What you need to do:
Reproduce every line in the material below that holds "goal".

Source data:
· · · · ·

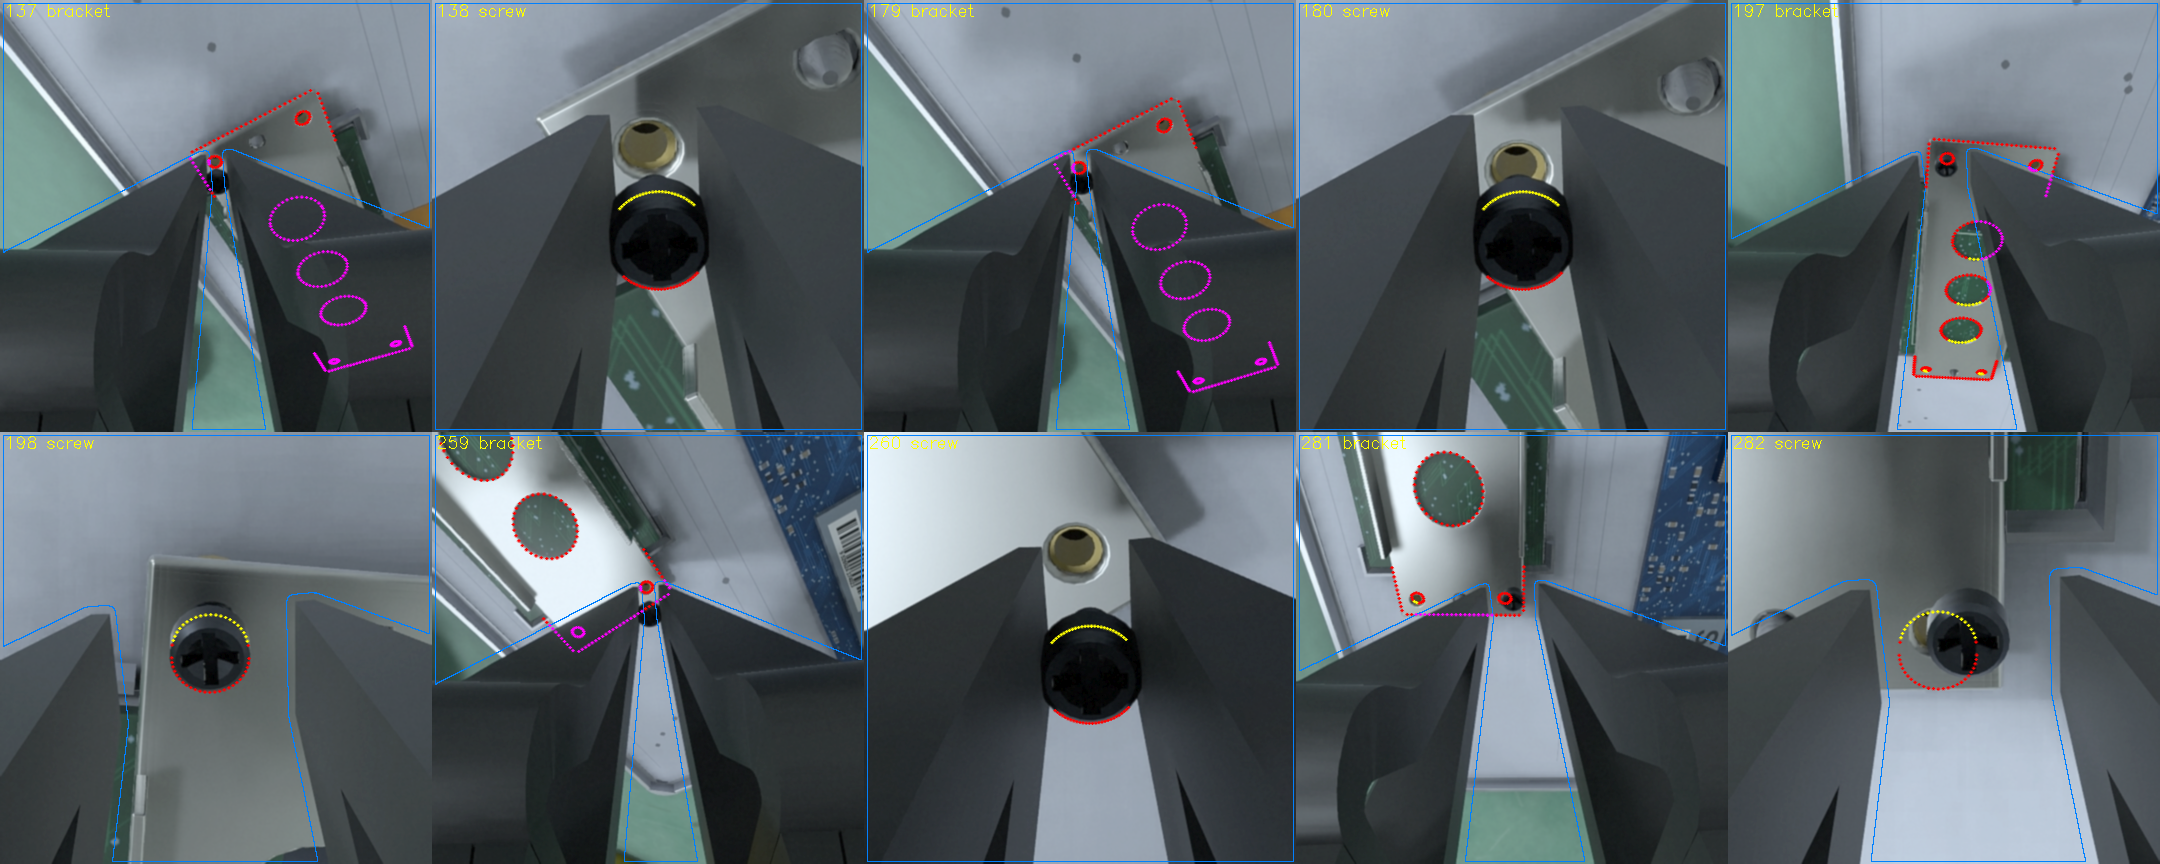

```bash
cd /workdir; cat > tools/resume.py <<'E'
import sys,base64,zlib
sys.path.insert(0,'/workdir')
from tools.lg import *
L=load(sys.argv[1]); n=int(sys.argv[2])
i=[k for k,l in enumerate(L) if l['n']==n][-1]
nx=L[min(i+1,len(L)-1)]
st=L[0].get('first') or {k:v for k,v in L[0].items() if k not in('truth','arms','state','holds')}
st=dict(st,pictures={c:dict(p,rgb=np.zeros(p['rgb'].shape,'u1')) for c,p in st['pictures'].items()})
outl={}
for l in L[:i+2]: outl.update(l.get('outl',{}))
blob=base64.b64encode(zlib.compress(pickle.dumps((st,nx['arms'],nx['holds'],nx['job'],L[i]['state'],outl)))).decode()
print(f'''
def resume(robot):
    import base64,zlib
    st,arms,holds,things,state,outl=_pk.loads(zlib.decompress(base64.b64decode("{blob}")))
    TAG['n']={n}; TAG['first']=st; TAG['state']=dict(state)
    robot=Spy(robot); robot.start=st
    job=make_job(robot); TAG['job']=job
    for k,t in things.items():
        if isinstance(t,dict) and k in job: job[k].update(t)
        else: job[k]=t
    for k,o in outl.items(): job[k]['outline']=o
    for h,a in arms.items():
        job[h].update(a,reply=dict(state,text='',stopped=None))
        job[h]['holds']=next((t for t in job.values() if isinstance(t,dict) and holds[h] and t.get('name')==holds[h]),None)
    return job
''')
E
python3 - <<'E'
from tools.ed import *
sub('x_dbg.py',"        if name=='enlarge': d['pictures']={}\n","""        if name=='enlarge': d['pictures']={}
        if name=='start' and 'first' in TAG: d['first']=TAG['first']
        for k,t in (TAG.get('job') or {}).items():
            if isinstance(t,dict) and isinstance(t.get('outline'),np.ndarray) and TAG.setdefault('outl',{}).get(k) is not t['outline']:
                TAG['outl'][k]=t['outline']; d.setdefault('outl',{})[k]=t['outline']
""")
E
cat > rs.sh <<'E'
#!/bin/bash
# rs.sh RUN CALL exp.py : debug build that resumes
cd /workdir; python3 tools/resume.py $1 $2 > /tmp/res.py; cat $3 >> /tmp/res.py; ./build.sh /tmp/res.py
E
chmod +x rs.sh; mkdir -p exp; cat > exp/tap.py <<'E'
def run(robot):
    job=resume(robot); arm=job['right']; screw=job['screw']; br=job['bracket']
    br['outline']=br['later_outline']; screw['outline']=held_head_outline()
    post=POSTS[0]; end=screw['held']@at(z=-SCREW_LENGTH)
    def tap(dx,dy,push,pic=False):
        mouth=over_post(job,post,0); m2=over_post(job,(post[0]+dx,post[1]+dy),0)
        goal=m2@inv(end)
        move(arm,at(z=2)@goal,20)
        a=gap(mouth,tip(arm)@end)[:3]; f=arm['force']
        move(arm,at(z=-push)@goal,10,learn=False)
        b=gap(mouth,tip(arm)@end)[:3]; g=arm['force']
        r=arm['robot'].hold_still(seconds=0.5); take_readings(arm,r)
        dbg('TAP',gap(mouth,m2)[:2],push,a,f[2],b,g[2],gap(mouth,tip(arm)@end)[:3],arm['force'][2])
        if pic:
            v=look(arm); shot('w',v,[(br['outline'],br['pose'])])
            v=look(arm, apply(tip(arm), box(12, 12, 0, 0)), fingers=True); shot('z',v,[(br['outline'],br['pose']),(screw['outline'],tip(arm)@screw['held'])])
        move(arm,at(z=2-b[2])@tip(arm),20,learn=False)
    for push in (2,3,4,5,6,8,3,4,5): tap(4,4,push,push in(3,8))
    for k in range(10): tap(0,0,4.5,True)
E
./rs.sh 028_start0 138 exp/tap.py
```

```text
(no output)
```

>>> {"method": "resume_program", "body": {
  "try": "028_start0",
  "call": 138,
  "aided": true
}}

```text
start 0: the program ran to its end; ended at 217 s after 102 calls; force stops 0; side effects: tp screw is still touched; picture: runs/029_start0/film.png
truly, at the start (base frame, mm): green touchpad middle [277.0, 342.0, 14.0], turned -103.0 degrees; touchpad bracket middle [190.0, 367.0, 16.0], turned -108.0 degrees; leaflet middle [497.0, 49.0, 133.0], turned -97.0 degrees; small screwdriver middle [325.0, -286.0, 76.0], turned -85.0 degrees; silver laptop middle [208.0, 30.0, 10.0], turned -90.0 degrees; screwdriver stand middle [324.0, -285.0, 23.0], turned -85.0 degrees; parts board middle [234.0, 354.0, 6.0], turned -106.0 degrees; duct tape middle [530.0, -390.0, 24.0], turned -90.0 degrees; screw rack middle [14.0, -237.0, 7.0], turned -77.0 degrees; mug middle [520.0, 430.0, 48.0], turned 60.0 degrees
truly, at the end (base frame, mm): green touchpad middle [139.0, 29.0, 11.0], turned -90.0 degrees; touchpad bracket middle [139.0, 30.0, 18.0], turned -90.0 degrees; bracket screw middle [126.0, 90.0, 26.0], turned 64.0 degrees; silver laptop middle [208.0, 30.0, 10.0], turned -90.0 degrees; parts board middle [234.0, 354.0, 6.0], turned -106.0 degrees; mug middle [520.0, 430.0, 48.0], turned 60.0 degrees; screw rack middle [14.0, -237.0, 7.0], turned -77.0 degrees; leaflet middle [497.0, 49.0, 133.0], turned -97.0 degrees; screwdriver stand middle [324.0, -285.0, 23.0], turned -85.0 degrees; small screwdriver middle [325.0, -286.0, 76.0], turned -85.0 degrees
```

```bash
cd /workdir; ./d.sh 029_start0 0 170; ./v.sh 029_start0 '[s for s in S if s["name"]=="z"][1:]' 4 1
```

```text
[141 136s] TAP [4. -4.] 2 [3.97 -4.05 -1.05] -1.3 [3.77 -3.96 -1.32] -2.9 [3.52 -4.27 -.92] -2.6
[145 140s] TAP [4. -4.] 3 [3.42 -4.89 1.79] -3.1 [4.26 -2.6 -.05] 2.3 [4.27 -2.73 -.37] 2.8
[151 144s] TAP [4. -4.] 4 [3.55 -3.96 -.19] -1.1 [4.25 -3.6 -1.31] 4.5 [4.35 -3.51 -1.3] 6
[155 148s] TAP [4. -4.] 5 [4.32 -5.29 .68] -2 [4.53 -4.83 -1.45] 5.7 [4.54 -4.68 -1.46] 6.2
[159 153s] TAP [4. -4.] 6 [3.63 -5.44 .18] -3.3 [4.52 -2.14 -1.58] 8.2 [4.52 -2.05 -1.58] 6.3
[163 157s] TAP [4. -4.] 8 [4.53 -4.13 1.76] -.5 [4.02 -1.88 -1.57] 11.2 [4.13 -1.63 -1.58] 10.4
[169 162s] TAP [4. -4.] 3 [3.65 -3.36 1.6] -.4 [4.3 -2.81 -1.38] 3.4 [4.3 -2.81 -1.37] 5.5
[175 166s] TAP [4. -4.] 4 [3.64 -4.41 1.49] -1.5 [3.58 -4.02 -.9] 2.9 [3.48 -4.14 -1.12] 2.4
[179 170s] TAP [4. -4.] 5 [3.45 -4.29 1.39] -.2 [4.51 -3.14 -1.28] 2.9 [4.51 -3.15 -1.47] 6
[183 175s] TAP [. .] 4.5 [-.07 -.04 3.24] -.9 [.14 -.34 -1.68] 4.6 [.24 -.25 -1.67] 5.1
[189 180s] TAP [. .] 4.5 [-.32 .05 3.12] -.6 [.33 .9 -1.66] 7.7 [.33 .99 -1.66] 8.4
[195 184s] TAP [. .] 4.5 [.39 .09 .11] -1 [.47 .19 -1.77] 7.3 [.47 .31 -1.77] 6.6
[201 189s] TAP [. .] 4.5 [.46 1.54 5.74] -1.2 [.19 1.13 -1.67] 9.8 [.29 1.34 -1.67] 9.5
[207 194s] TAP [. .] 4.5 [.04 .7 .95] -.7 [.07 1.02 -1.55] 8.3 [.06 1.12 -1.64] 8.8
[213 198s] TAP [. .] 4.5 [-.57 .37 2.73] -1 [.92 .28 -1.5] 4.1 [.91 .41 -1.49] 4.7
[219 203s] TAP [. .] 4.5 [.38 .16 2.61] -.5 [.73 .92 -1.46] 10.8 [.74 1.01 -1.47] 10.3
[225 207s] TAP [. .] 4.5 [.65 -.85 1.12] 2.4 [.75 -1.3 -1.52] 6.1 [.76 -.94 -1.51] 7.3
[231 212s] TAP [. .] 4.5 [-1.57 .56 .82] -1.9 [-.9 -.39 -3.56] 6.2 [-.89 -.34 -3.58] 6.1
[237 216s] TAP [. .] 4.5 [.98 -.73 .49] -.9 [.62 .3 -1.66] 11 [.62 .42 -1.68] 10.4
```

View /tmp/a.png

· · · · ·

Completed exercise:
        goal=m2@inv(end)
        move(arm,at(z=2)@goal,20)
        move(arm,at(z=-push)@goal,10,learn=False)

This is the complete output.